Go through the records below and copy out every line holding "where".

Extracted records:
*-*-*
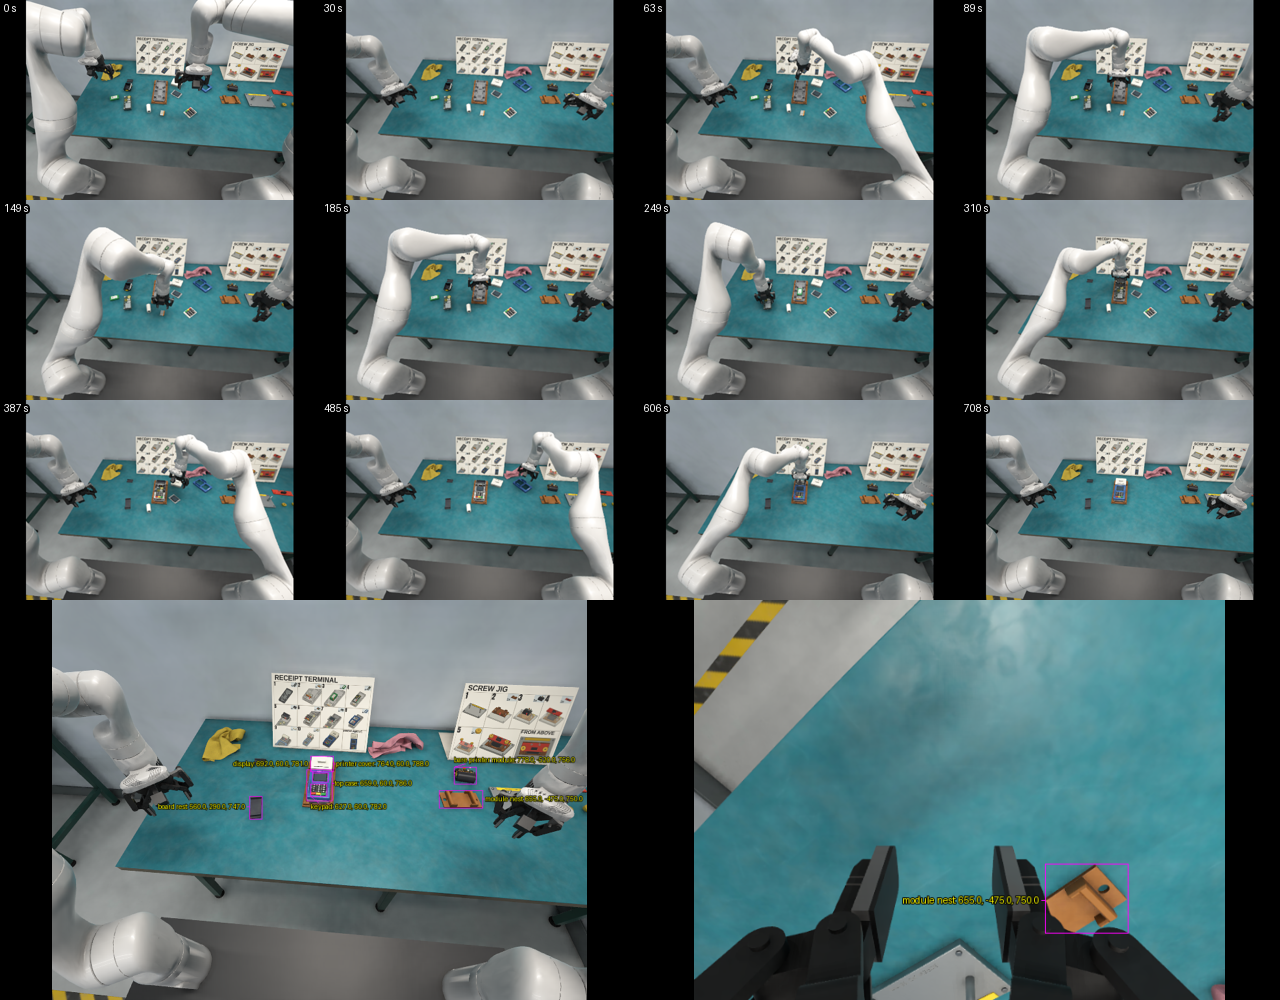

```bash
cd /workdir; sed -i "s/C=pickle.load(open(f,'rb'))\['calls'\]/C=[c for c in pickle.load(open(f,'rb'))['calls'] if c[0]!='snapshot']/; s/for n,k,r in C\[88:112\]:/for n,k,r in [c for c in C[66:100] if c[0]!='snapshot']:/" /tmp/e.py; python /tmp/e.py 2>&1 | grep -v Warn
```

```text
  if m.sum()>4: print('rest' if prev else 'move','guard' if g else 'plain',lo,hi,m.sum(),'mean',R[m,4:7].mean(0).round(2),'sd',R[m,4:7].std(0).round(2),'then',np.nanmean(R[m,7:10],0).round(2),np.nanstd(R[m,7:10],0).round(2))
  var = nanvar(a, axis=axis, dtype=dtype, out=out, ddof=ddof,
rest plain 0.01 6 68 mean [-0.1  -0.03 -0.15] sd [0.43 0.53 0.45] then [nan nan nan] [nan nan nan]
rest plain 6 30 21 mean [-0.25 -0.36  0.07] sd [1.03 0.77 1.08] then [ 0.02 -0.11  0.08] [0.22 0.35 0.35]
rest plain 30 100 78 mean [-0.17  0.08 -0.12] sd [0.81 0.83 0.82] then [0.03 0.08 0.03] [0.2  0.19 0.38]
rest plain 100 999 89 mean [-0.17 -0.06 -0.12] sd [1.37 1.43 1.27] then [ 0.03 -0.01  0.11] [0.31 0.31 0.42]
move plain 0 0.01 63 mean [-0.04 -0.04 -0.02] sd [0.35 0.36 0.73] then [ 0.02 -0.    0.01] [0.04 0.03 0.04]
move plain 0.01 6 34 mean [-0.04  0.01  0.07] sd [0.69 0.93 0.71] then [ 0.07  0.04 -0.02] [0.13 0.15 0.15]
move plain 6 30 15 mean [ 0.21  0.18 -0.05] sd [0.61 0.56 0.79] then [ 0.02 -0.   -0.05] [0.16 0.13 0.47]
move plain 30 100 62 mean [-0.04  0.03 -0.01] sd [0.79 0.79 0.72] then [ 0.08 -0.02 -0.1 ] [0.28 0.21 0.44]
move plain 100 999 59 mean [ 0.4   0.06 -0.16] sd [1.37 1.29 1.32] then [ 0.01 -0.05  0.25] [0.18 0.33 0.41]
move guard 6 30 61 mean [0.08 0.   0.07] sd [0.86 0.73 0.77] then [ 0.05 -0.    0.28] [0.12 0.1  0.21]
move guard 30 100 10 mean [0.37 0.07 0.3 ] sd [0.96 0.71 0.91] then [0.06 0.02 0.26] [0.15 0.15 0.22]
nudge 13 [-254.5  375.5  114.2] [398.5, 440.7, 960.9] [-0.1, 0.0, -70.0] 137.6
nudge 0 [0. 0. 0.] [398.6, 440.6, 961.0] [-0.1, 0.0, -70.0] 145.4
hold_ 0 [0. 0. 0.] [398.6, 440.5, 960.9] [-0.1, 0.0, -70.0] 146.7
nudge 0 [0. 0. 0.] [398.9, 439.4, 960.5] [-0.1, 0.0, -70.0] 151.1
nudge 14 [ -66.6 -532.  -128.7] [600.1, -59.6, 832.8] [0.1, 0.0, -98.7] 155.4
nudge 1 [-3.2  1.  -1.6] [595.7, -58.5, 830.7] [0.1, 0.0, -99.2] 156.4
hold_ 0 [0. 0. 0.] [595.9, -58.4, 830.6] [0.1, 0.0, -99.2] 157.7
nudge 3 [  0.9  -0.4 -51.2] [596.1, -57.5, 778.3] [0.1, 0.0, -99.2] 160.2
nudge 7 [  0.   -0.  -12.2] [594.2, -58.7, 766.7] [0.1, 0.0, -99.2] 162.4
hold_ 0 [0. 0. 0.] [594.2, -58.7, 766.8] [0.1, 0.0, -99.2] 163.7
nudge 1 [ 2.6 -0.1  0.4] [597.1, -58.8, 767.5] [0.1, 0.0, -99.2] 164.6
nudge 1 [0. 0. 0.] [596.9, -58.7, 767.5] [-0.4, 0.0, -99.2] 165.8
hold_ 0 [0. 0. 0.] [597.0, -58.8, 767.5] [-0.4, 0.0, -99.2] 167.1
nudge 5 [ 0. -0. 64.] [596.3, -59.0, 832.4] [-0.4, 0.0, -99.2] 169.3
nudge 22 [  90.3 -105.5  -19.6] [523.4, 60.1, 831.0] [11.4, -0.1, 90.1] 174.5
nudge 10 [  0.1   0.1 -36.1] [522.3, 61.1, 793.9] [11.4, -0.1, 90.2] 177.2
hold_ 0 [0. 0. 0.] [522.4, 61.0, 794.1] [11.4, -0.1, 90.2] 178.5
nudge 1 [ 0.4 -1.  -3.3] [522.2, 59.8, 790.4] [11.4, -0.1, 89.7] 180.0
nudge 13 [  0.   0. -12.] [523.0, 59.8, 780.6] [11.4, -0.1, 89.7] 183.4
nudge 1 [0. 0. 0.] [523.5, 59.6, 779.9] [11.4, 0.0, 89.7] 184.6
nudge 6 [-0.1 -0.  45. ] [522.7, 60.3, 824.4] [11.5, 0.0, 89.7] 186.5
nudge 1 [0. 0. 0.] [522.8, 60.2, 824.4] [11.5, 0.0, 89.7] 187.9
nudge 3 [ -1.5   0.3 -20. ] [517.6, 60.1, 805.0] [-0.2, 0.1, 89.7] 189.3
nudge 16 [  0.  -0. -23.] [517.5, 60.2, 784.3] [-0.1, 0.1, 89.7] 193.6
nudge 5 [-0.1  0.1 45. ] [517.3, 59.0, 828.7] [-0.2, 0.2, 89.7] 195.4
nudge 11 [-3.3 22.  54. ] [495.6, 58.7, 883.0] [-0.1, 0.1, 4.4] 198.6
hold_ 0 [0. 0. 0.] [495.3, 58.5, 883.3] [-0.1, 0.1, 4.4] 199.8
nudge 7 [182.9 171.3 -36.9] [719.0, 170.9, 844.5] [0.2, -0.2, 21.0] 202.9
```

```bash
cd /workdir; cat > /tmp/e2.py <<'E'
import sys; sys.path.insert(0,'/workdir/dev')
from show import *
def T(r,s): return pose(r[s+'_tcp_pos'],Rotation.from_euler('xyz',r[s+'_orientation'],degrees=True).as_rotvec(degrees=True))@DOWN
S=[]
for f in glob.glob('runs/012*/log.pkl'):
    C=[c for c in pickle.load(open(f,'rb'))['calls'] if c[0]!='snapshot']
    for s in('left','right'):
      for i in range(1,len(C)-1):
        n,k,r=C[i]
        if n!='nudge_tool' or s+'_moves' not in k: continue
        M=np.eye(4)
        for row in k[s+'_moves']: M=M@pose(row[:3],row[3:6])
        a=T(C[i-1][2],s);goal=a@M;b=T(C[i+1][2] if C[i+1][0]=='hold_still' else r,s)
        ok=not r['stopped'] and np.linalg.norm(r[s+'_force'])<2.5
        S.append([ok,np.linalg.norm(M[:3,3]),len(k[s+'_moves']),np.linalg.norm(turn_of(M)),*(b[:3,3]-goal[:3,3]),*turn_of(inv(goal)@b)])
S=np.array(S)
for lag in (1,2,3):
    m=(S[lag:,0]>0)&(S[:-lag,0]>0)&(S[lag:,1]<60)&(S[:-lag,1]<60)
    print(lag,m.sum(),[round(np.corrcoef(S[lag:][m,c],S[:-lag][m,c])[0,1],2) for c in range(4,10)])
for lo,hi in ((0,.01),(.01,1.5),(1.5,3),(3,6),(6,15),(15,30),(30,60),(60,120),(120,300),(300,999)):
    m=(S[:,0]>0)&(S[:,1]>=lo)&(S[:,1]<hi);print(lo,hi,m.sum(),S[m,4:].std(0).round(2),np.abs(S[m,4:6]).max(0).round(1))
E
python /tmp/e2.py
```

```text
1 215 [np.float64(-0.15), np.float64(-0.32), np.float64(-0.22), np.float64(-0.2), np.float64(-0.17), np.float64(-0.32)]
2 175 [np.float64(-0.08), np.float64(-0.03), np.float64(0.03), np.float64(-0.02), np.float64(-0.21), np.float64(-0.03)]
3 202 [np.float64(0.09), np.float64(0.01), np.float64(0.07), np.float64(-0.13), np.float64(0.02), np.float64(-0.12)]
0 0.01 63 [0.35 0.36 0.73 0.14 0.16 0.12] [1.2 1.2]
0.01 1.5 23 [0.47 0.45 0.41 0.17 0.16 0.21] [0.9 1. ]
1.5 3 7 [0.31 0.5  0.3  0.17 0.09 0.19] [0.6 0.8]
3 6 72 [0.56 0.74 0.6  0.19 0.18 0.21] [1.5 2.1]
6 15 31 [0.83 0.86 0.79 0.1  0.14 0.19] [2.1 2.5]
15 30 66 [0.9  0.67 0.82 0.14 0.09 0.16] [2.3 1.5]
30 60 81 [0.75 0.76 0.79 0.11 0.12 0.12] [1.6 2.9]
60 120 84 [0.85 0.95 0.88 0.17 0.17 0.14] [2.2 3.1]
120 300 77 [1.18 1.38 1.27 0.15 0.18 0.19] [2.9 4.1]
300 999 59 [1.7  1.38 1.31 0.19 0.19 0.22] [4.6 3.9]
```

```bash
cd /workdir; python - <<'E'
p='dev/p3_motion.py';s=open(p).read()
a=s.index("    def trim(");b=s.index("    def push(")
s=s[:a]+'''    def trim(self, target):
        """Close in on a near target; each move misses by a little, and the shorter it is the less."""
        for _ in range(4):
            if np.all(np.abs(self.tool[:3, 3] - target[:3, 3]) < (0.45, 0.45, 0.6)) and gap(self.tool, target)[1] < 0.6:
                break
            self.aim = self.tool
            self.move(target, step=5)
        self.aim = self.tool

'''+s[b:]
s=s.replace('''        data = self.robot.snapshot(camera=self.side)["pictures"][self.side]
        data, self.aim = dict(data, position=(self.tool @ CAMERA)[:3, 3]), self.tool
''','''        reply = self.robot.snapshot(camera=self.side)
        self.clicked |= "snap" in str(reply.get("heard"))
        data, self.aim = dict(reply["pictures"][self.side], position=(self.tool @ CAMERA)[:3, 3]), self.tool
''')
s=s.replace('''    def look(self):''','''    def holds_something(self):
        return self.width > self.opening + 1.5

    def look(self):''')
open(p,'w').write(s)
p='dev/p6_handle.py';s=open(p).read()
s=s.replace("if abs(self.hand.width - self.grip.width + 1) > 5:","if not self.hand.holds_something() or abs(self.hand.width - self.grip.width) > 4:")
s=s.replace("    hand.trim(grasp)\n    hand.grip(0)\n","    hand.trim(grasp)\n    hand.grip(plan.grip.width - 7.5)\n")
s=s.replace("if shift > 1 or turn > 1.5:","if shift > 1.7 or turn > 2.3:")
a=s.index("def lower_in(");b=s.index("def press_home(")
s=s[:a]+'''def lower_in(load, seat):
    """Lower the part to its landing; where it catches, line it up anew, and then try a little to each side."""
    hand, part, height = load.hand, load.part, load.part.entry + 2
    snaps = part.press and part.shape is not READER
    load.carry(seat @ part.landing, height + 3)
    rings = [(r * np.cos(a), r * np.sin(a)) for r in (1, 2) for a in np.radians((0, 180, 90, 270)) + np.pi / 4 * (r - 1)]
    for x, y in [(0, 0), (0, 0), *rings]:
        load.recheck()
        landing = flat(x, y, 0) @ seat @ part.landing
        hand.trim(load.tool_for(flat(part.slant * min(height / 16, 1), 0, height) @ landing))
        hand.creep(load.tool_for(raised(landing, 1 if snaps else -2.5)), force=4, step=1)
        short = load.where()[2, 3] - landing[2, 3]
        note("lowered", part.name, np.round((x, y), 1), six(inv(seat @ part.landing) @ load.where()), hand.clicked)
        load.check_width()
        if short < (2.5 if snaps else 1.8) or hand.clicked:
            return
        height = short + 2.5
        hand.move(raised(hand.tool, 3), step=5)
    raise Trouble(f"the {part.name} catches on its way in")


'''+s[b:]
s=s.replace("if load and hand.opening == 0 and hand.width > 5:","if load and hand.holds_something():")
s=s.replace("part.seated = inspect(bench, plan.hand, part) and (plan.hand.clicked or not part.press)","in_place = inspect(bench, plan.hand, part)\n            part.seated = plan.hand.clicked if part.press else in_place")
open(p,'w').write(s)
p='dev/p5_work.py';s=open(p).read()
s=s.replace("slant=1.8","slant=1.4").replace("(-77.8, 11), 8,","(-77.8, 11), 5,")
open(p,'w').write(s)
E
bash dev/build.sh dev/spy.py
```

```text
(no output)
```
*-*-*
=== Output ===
    """Lower the part to its landing; where it catches, line it up anew, and then try a little to each side."""
        short = load.where()[2, 3] - landing[2, 3]
        note("lowered", part.name, np.round((x, y), 1), six(inv(seat @ part.landing) @ load.where()), hand.clicked)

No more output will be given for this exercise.